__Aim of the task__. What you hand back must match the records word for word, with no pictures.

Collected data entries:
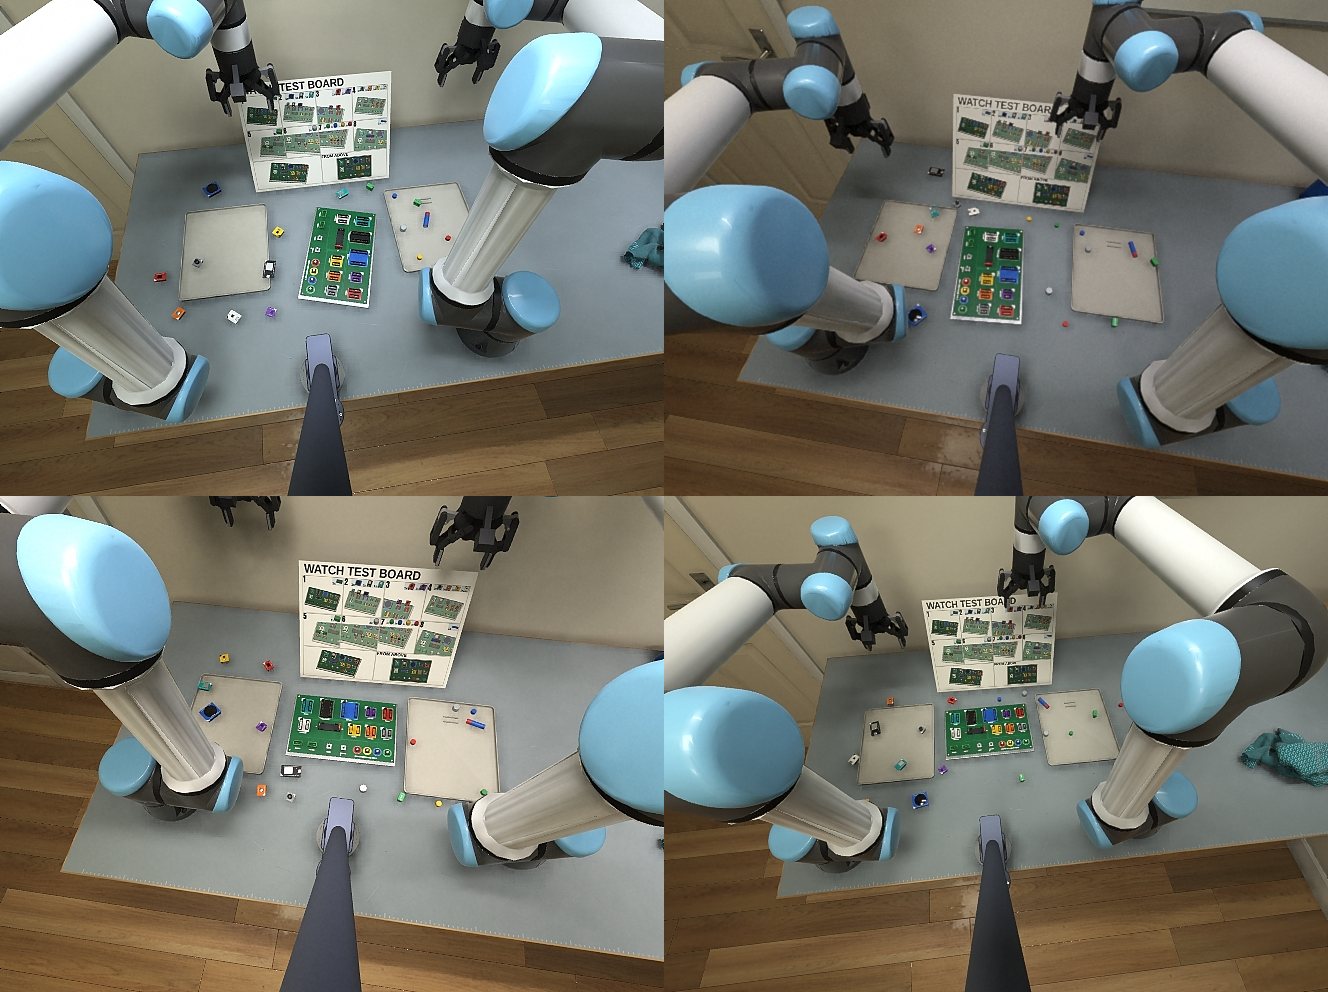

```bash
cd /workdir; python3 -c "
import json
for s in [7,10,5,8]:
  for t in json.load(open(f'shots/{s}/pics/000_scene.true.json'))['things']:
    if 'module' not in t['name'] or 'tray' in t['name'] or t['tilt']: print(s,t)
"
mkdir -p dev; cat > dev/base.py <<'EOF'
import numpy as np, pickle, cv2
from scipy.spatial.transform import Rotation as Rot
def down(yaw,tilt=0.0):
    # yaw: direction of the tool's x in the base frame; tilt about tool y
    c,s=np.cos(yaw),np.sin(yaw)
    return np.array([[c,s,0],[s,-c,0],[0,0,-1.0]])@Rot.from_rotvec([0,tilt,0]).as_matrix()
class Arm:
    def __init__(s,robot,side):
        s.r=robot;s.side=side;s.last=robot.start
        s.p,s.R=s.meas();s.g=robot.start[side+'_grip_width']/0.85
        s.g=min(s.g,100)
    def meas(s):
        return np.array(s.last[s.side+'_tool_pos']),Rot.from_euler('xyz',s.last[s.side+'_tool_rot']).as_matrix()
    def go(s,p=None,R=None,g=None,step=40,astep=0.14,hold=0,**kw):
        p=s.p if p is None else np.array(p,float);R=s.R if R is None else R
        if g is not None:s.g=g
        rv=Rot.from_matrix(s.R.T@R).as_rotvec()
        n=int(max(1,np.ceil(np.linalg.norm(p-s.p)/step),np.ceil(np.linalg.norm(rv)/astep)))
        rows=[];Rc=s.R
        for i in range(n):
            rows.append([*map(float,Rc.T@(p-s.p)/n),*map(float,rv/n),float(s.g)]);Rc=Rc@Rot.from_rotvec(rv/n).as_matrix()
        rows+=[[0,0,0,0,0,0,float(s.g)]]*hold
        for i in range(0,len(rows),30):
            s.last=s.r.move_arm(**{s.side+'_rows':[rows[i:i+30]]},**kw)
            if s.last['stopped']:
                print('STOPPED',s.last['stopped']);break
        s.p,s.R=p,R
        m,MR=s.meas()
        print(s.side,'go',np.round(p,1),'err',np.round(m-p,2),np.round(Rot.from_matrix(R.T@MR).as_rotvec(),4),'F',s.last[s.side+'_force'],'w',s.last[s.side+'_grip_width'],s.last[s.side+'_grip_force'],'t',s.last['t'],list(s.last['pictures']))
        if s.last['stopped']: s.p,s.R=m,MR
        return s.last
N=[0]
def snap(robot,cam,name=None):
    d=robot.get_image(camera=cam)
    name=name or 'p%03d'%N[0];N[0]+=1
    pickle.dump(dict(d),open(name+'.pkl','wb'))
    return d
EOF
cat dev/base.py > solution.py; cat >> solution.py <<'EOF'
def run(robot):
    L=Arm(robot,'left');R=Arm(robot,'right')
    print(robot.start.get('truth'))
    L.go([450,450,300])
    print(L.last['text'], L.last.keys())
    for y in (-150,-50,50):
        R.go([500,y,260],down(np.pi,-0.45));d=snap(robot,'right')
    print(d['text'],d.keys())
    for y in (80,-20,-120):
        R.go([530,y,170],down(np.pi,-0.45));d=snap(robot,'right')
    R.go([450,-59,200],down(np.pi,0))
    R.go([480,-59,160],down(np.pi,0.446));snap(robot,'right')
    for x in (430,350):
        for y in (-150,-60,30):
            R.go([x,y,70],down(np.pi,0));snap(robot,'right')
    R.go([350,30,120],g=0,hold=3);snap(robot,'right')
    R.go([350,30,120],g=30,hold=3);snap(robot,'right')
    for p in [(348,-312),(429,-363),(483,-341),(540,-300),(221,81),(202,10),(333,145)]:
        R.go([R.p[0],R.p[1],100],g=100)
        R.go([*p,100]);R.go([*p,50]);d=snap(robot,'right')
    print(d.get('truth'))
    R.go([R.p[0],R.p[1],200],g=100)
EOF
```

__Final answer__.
```bash
cd /workdir; python3 -c "
import json
for s in [7,10,5,8]:
  for t in json.load(open(f'shots/{s}/pics/000_scene.true.json'))['things']:
    if 'module' not in t['name'] or 'tray' in t['name'] or t['tilt']: print(s,t)
"
mkdir -p dev; cat > dev/base.py <<'EOF'
import numpy as np, pickle, cv2
from scipy.spatial.transform import Rotation as Rot
def down(yaw,tilt=0.0):
    # yaw: direction of the tool's x in the base frame; tilt about tool y
    c,s=np.cos(yaw),np.sin(yaw)
    return np.array([[c,s,0],[s,-c,0],[0,0,-1.0]])@Rot.from_rotvec([0,tilt,0]).as_matrix()
class Arm:
    def __init__(s,robot,side):
        s.r=robot;s.side=side;s.last=robot.start
        s.p,s.R=s.meas();s.g=robot.start[side+'_grip_width']/0.85
        s.g=min(s.g,100)
    def meas(s):
        return np.array(s.last[s.side+'_tool_pos']),Rot.from_euler('xyz',s.last[s.side+'_tool_rot']).as_matrix()
    def go(s,p=None,R=None,g=None,step=40,astep=0.14,hold=0,**kw):
        p=s.p if p is None else np.array(p,float);R=s.R if R is None else R
        if g is not None:s.g=g
        rv=Rot.from_matrix(s.R.T@R).as_rotvec()
        n=int(max(1,np.ceil(np.linalg.norm(p-s.p)/step),np.ceil(np.linalg.norm(rv)/astep)))
        rows=[];Rc=s.R
        for i in range(n):
            rows.append([*map(float,Rc.T@(p-s.p)/n),*map(float,rv/n),float(s.g)]);Rc=Rc@Rot.from_rotvec(rv/n).as_matrix()
        rows+=[[0,0,0,0,0,0,float(s.g)]]*hold
        for i in range(0,len(rows),30):
            s.last=s.r.move_arm(**{s.side+'_rows':[rows[i:i+30]]},**kw)
            if s.last['stopped']:
                print('STOPPED',s.last['stopped']);break
        s.p,s.R=p,R
        m,MR=s.meas()
        print(s.side,'go',np.round(p,1),'err',np.round(m-p,2),np.round(Rot.from_matrix(R.T@MR).as_rotvec(),4),'F',s.last[s.side+'_force'],'w',s.last[s.side+'_grip_width'],s.last[s.side+'_grip_force'],'t',s.last['t'],list(s.last['pictures']))
        if s.last['stopped']: s.p,s.R=m,MR
        return s.last
N=[0]
def snap(robot,cam,name=None):
    d=robot.get_image(camera=cam)
    name=name or 'p%03d'%N[0];N[0]+=1
    pickle.dump(dict(d),open(name+'.pkl','wb'))
    return d
EOF
cat dev/base.py > solution.py; cat >> solution.py <<'EOF'
def run(robot):
    L=Arm(robot,'left');R=Arm(robot,'right')
    print(robot.start.get('truth'))
    L.go([450,450,300])
    print(L.last['text'], L.last.keys())
    for y in (-150,-50,50):
        R.go([500,y,260],down(np.pi,-0.45));d=snap(robot,'right')
    print(d['text'],d.keys())
    for y in (80,-20,-120):
        R.go([530,y,170],down(np.pi,-0.45));d=snap(robot,'right')
    R.go([450,-59,200],down(np.pi,0))
    R.go([480,-59,160],down(np.pi,0.446));snap(robot,'right')
    for x in (430,350):
        for y in (-150,-60,30):
            R.go([x,y,70],down(np.pi,0));snap(robot,'right')
    R.go([350,30,120],g=0,hold=3);snap(robot,'right')
    R.go([350,30,120],g=30,hold=3);snap(robot,'right')
    for p in [(348,-312),(429,-363),(483,-341),(540,-300),(221,81),(202,10),(333,145)]:
        R.go([R.p[0],R.p[1],100],g=100)
        R.go([*p,100]);R.go([*p,50]);d=snap(robot,'right')
    print(d.get('truth'))
    R.go([R.p[0],R.p[1],200],g=100)
EOF
```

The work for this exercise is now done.